I jumped out of bed and turned on the lights thinking there was something terribly wrong with my dog. He was freaking out. I tried to comfort him and think about what had happened. It was then I realized that as he was snapping he wasn’t looking down, but about 12-16 inches about the ground. Plus, my mattress is on the ground? And what was that whine? I swear I heard it move past me. After five minutes or more Widge stopped shaking. We went in the kitchen for a little bit. It was then I started to realize the possibility that Widge saw something that I couldn’t see.

14.
I need to write so that I can try and capture an emotion. Tonight has been one of those rare nights, a night where you look into someone’s face and see years and experiences juxtaposed with their smiles. So many things past before my heart and eyes tonight, but then again, so much was just me, my emotion, what was up welling and isolated to my life, my times.

Jamie Rinker called. It is a rare day when she calls, but always welcomed. I love to know she is thinking about me. Sometimes she seems to far away. But she and I and Libby go all the way back to my first days in Missoula, my first summer, living in the back of my truck with Widge, playing pool games for beer money. That was almost five years ago.

So much has changed. I see so little of those girls that used to be such a part of my life. What did we ever do really? Pot lucks mostly, lots of good talks; I flirted with Libby to little avail. Recently those days have felt awfully far away.

But Jamie called this afternoon. She was still in bed, having had a rather consumptuous evening the night before, Friday night. Next week is exams week, so lots of us are finishing up and have a lot to celebrate. Jamie has only one exam and is graduating. We I have only one paper and a story, both of which are well in hand. We decided that we should have a dinner and catch up before Winter Break sweeps us off in different directions.

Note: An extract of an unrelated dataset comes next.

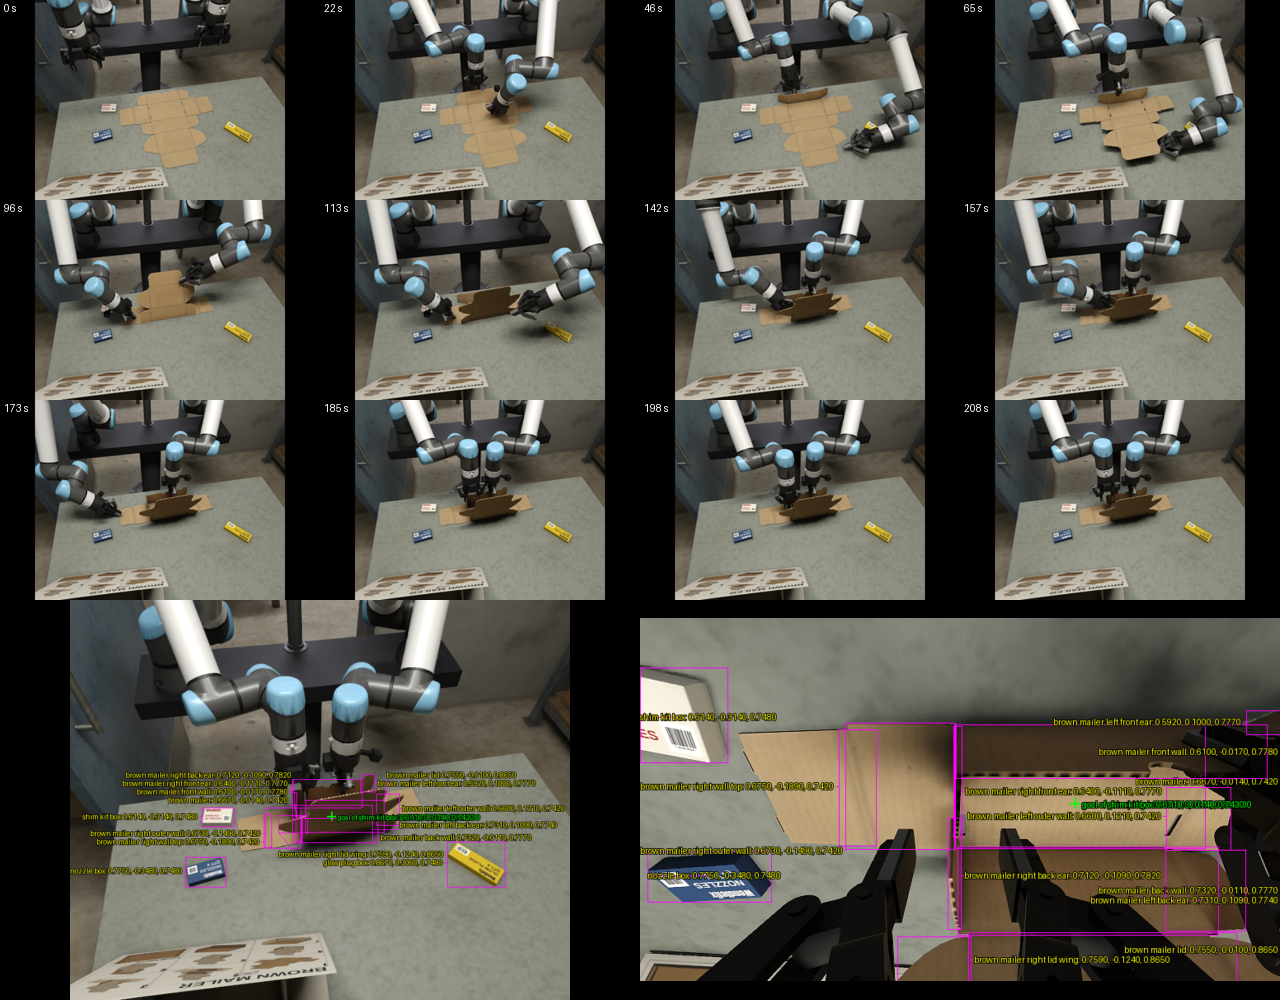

“Should we go cheap or expensive?” I ask. After a bit of deliberation we decide to “go big,” and eat sushi at Sushi Hanna’s, my favorite restaurant. I haven’t dined in a while so I got out my nice shoes and a cashmere sweater. I stopped into Warden’s Market and picked up a bottle of sake—a celebratory energy was rising in me. Jamie can be counted on to get dressed up for diner, and she is such an attractive girl. She arrived, casually late of course, wearing a suede sailor’s cap and a nice wool overcoat. I bought dinner; it is the Christmas season and all, and that way I could order a two-person platter I wanted.

Everything we talked about was personal: failed relationships, best relationships, “knights in Shining Armor” vs. “Prince Charming,” why I date crazy women (no offense, I love you all), and on and on. We closed the restaurant. But the conversation was overflowing, so she offered to buy a round of drinks at Charlie’s. I wasn’t planning on going out, I’m not a goin’ out kind of guy these days. But there was something about catching up, being close again to a girl I haven’t seen in a long while, and also it is Christmas, the fall has been so difficult and exhausting. Now things are winding down; the pressure is off; I am enjoying the work that remains; time is on my side. So we finished the sake and went arm in arm to Chuck’s.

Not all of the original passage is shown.